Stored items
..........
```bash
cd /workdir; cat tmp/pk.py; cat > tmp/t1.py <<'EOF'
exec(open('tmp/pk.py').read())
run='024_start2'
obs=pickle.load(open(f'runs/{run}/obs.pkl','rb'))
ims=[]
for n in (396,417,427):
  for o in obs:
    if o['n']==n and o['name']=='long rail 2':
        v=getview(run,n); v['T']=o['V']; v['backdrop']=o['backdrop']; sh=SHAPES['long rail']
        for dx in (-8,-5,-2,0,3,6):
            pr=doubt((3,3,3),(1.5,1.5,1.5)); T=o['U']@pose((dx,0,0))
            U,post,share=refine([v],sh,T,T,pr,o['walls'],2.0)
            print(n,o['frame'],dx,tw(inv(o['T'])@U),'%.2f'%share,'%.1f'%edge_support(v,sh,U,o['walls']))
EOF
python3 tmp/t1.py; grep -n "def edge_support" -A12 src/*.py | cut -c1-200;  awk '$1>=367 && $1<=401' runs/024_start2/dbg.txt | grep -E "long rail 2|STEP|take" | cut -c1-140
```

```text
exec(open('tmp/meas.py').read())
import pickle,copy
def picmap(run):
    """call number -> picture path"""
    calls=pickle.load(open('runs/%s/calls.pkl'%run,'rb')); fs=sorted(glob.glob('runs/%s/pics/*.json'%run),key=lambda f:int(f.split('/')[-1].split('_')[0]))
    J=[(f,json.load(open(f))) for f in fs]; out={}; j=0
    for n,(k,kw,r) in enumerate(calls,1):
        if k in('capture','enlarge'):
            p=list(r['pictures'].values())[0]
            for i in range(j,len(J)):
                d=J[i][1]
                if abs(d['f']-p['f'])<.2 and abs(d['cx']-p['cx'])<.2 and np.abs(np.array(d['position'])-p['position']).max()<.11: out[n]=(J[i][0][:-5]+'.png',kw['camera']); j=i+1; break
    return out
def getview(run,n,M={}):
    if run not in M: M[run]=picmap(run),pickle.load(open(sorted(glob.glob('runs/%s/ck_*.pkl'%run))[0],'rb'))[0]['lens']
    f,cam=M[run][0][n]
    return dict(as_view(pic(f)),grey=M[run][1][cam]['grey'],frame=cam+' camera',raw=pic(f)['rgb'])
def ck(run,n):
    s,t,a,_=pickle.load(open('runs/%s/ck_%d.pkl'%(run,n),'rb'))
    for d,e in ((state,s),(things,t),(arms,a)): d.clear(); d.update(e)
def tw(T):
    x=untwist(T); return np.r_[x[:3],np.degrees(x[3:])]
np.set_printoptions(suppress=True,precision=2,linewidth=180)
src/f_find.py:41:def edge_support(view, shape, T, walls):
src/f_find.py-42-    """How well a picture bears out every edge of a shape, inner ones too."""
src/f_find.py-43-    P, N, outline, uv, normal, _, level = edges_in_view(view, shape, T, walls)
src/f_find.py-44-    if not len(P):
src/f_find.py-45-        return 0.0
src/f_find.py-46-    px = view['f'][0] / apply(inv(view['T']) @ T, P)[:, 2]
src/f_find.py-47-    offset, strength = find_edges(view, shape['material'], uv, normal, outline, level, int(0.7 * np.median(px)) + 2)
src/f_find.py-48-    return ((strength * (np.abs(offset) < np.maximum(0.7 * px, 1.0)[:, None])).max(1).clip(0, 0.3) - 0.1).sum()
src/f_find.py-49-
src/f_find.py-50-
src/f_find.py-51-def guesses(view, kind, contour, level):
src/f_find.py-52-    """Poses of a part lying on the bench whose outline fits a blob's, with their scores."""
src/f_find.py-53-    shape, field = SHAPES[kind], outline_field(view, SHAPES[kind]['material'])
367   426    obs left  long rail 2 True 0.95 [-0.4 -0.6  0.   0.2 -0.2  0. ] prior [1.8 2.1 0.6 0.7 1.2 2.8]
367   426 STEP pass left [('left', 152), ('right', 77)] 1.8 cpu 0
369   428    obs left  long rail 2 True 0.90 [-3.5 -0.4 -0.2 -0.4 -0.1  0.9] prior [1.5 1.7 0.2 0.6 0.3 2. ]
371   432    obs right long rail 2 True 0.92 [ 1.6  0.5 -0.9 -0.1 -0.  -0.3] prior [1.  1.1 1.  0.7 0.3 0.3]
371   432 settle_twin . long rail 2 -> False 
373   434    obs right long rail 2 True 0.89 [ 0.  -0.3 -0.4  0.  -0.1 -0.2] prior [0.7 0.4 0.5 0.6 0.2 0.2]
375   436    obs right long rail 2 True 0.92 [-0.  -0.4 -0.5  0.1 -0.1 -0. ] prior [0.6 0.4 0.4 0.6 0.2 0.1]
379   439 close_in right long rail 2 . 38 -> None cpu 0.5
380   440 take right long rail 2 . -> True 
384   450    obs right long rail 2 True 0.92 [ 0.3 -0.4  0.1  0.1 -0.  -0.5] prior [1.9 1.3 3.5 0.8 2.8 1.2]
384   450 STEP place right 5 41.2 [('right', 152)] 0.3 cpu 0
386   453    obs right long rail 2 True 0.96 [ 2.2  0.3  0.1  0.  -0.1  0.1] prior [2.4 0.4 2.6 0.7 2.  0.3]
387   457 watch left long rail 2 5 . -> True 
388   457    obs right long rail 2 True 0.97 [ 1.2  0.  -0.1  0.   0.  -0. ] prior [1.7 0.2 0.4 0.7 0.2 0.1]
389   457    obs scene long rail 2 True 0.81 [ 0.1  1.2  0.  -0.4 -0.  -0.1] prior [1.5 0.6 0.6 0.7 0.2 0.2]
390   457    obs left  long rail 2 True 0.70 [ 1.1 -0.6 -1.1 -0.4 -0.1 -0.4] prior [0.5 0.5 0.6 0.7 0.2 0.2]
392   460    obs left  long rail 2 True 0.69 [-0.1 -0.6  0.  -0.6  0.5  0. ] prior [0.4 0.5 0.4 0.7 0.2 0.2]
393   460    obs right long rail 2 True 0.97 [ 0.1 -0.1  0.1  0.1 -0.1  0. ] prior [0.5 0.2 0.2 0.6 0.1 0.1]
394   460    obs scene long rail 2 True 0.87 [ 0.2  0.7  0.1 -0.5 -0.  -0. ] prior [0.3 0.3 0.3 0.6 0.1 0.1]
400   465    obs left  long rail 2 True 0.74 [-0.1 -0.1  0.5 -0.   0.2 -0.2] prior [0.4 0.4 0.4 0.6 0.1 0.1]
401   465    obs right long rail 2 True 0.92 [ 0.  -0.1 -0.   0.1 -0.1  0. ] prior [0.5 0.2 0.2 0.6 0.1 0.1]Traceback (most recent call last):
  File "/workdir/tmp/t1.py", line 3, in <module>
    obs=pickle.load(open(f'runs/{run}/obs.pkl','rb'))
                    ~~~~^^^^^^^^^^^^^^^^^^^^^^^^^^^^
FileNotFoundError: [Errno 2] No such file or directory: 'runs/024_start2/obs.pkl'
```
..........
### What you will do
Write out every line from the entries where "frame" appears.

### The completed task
            print(n,o['frame'],dx,tw(inv(o['T'])@U),'%.2f'%share,'%.1f'%edge_support(v,sh,U,o['walls']))
    return dict(as_view(pic(f)),grey=M[run][1][cam]['grey'],frame=cam+' camera',raw=pic(f)['rgb'])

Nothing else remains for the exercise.